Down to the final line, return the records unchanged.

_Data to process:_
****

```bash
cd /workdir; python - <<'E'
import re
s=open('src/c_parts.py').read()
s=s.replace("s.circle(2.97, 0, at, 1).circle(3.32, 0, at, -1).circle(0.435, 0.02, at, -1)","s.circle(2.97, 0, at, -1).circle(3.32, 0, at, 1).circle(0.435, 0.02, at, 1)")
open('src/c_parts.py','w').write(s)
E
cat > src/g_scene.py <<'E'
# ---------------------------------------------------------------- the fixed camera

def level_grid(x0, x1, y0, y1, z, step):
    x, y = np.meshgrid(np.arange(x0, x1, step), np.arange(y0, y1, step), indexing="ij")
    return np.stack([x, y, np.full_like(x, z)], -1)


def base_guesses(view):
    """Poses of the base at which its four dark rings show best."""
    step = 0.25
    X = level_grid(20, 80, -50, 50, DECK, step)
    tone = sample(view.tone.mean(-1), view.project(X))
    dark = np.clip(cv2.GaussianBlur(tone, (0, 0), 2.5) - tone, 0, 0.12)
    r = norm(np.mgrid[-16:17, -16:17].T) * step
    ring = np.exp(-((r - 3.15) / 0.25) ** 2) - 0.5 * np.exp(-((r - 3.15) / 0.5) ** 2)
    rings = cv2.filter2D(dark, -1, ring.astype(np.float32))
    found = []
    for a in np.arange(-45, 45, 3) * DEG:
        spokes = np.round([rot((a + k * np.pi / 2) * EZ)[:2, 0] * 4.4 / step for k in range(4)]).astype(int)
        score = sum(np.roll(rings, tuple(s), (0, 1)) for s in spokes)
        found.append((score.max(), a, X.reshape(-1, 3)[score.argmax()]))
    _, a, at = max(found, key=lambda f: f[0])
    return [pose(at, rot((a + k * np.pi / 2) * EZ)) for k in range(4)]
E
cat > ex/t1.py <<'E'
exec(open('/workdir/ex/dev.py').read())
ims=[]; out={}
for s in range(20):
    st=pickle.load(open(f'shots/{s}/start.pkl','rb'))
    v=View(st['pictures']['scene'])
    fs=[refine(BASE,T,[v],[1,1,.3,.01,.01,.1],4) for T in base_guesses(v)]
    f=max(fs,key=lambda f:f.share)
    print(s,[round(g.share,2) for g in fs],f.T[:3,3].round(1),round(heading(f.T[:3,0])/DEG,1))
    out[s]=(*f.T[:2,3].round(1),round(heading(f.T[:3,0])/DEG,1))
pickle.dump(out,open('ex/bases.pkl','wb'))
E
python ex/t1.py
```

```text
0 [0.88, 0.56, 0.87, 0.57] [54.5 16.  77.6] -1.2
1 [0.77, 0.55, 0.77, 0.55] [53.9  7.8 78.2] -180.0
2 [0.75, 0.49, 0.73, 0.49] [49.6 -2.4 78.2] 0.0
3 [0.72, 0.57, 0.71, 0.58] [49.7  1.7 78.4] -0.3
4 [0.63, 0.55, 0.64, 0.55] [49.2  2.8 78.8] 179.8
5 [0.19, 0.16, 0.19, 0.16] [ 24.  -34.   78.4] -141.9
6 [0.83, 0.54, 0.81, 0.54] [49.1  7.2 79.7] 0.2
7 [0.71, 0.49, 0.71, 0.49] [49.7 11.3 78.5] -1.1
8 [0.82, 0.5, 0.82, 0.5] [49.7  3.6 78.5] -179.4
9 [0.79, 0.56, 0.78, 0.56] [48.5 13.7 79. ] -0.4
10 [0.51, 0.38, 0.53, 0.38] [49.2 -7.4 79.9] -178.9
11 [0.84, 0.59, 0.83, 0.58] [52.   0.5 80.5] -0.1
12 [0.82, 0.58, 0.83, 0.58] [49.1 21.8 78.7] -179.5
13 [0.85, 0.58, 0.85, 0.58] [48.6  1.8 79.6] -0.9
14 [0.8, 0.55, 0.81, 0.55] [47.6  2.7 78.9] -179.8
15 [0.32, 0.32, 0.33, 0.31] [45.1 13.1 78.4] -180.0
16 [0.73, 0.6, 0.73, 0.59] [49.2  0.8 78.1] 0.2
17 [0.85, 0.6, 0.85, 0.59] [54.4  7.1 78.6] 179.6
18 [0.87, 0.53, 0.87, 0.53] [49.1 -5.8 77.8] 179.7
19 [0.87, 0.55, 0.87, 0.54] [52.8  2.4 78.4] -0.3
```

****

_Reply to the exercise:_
```bash
cd /workdir; python - <<'E'
import re
s=open('src/c_parts.py').read()
s=s.replace("s.circle(2.97, 0, at, 1).circle(3.32, 0, at, -1).circle(0.435, 0.02, at, -1)","s.circle(2.97, 0, at, -1).circle(3.32, 0, at, 1).circle(0.435, 0.02, at, 1)")
open('src/c_parts.py','w').write(s)
E
cat > src/g_scene.py <<'E'
# ---------------------------------------------------------------- the fixed camera

def level_grid(x0, x1, y0, y1, z, step):
    x, y = np.meshgrid(np.arange(x0, x1, step), np.arange(y0, y1, step), indexing="ij")
    return np.stack([x, y, np.full_like(x, z)], -1)


def base_guesses(view):
    """Poses of the base at which its four dark rings show best."""
    step = 0.25
    X = level_grid(20, 80, -50, 50, DECK, step)
    tone = sample(view.tone.mean(-1), view.project(X))
    dark = np.clip(cv2.GaussianBlur(tone, (0, 0), 2.5) - tone, 0, 0.12)
    r = norm(np.mgrid[-16:17, -16:17].T) * step
    ring = np.exp(-((r - 3.15) / 0.25) ** 2) - 0.5 * np.exp(-((r - 3.15) / 0.5) ** 2)
    rings = cv2.filter2D(dark, -1, ring.astype(np.float32))
    found = []
    for a in np.arange(-45, 45, 3) * DEG:
        spokes = np.round([rot((a + k * np.pi / 2) * EZ)[:2, 0] * 4.4 / step for k in range(4)]).astype(int)
        score = sum(np.roll(rings, tuple(s), (0, 1)) for s in spokes)
        found.append((score.max(), a, X.reshape(-1, 3)[score.argmax()]))
    _, a, at = max(found, key=lambda f: f[0])
    return [pose(at, rot((a + k * np.pi / 2) * EZ)) for k in range(4)]
E
cat > ex/t1.py <<'E'
exec(open('/workdir/ex/dev.py').read())
ims=[]; out={}
for s in range(20):
    st=pickle.load(open(f'shots/{s}/start.pkl','rb'))
    v=View(st['pictures']['scene'])
    fs=[refine(BASE,T,[v],[1,1,.3,.01,.01,.1],4) for T in base_guesses(v)]
    f=max(fs,key=lambda f:f.share)
    print(s,[round(g.share,2) for g in fs],f.T[:3,3].round(1),round(heading(f.T[:3,0])/DEG,1))
    out[s]=(*f.T[:2,3].round(1),round(heading(f.T[:3,0])/DEG,1))
pickle.dump(out,open('ex/bases.pkl','wb'))
E
python ex/t1.py
```

```text
0 [0.88, 0.56, 0.87, 0.57] [54.5 16.  77.6] -1.2
1 [0.77, 0.55, 0.77, 0.55] [53.9  7.8 78.2] -180.0
2 [0.75, 0.49, 0.73, 0.49] [49.6 -2.4 78.2] 0.0
3 [0.72, 0.57, 0.71, 0.58] [49.7  1.7 78.4] -0.3
4 [0.63, 0.55, 0.64, 0.55] [49.2  2.8 78.8] 179.8
5 [0.19, 0.16, 0.19, 0.16] [ 24.  -34.   78.4] -141.9
6 [0.83, 0.54, 0.81, 0.54] [49.1  7.2 79.7] 0.2
7 [0.71, 0.49, 0.71, 0.49] [49.7 11.3 78.5] -1.1
8 [0.82, 0.5, 0.82, 0.5] [49.7  3.6 78.5] -179.4
9 [0.79, 0.56, 0.78, 0.56] [48.5 13.7 79. ] -0.4
10 [0.51, 0.38, 0.53, 0.38] [49.2 -7.4 79.9] -178.9
11 [0.84, 0.59, 0.83, 0.58] [52.   0.5 80.5] -0.1
12 [0.82, 0.58, 0.83, 0.58] [49.1 21.8 78.7] -179.5
13 [0.85, 0.58, 0.85, 0.58] [48.6  1.8 79.6] -0.9
14 [0.8, 0.55, 0.81, 0.55] [47.6  2.7 78.9] -179.8
15 [0.32, 0.32, 0.33, 0.31] [45.1 13.1 78.4] -180.0
16 [0.73, 0.6, 0.73, 0.59] [49.2  0.8 78.1] 0.2
17 [0.85, 0.6, 0.85, 0.59] [54.4  7.1 78.6] 179.6
18 [0.87, 0.53, 0.87, 0.53] [49.1 -5.8 77.8] 179.7
19 [0.87, 0.55, 0.87, 0.54] [52.8  2.4 78.4] -0.3
```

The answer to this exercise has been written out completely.